Mr. Jardine, the President and sole officer and director, is aware and
has inquired of several dozen persons known to him to be interested in buying
museum quality antique timepieces and is aware of more than a dozen collectors
who are interested in selling pieces from their collections, including
individuals in both the United States and Europe with extensive collections.
Mr. Jardine is also aware of auctions, shows and other events where buying and
selling takes place which he plans to attend to the extent funds permit.
Based on this, as well as his general knowledge of the industry, Mr. Jardine
believes that the Company will be able to find and acquire the necessary
timepieces to have suitable inventory to market. Mr. Jardine intends to
investigate the museum quality antique timepiece market in both the United
States and Europe, and believes that with his 25 years of experience in
purchasing and selling antique clocks in the United States and Europe that the
Company should be able to find sufficient inventory to acquire and market.

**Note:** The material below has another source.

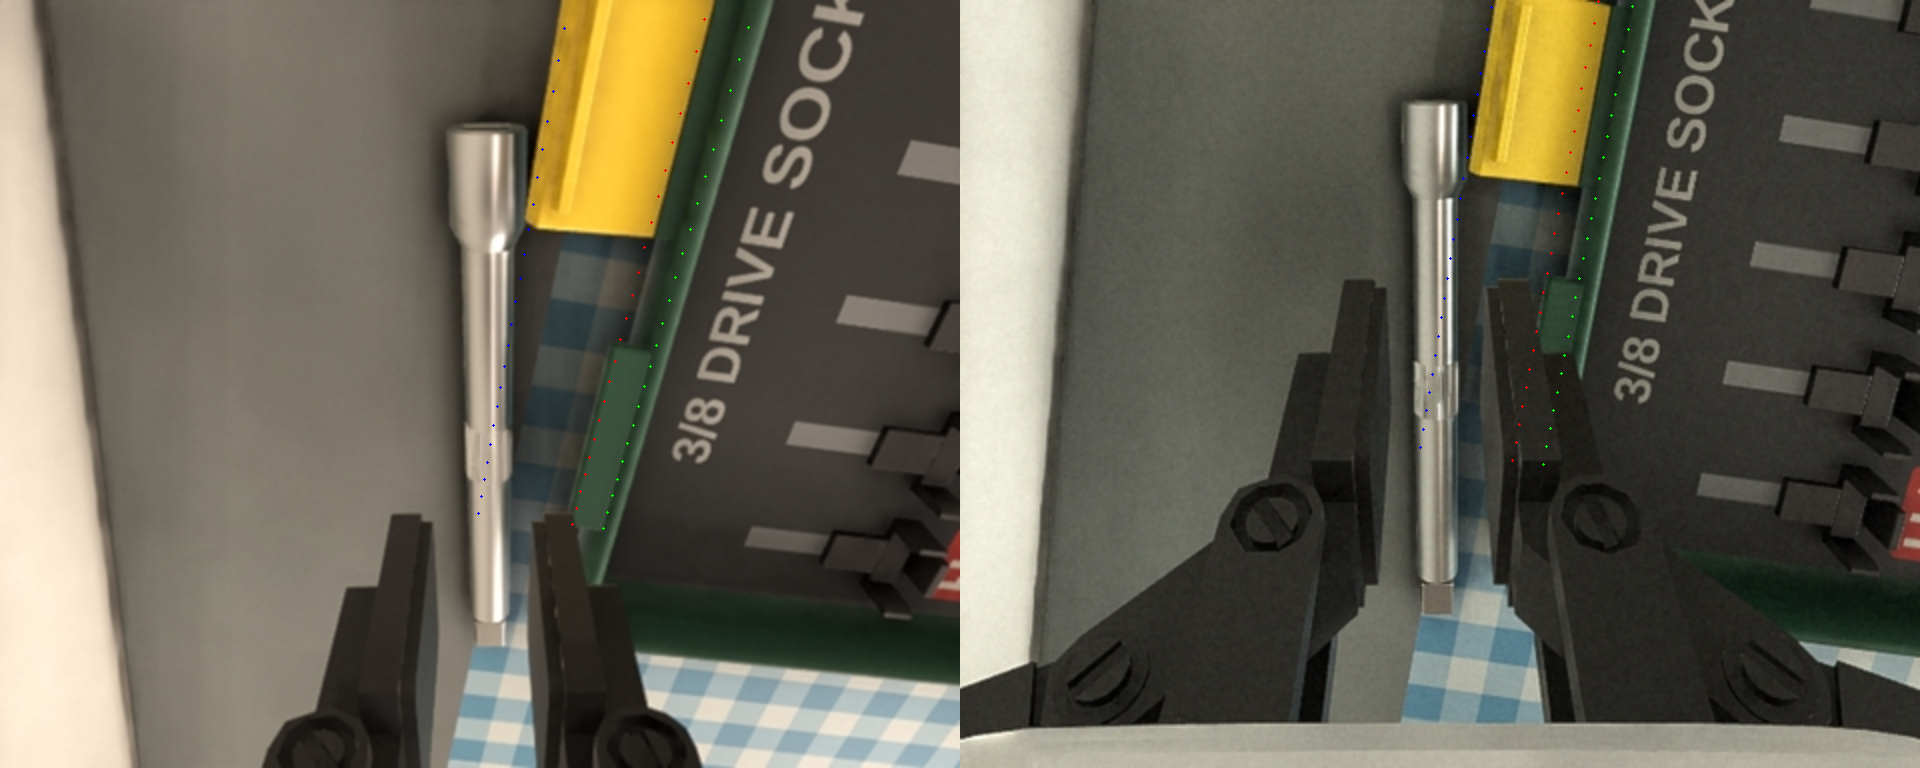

However, there is no assurance that the business skills acquired by the
President in the general antique clock market will enable him to buy and sell
museum quality antique timepieces, since he has only limited prior experience
in this limited aspect of the more general antique clock market. (See
"Management").
At this time, no assurances can be given with respect to the length of
time that it will be necessary to fund operations from proceeds of the
offering. If the Company is unable to generate sufficient revenues from
operations to cover expenses, it will have to seek additional debt or equity
financing for which it has no commitments.
Item 7. Financial Statements.
See attached Financial Statements and Schedules.
Item 8. Changes In and Disagreements With Accountants on Accounting and
Financial Disclosure.
There are not and have not been any disagreements between the Company
and their accountants on any matter of accounting principles or practices or
financial statement disclosure.
PART III
Item 9. Directors, Executive Officers, Promoters and Control Persons;
Compliance With Section 16(a) of the Exchange Act
(a) Identify Directors and Executive Officers.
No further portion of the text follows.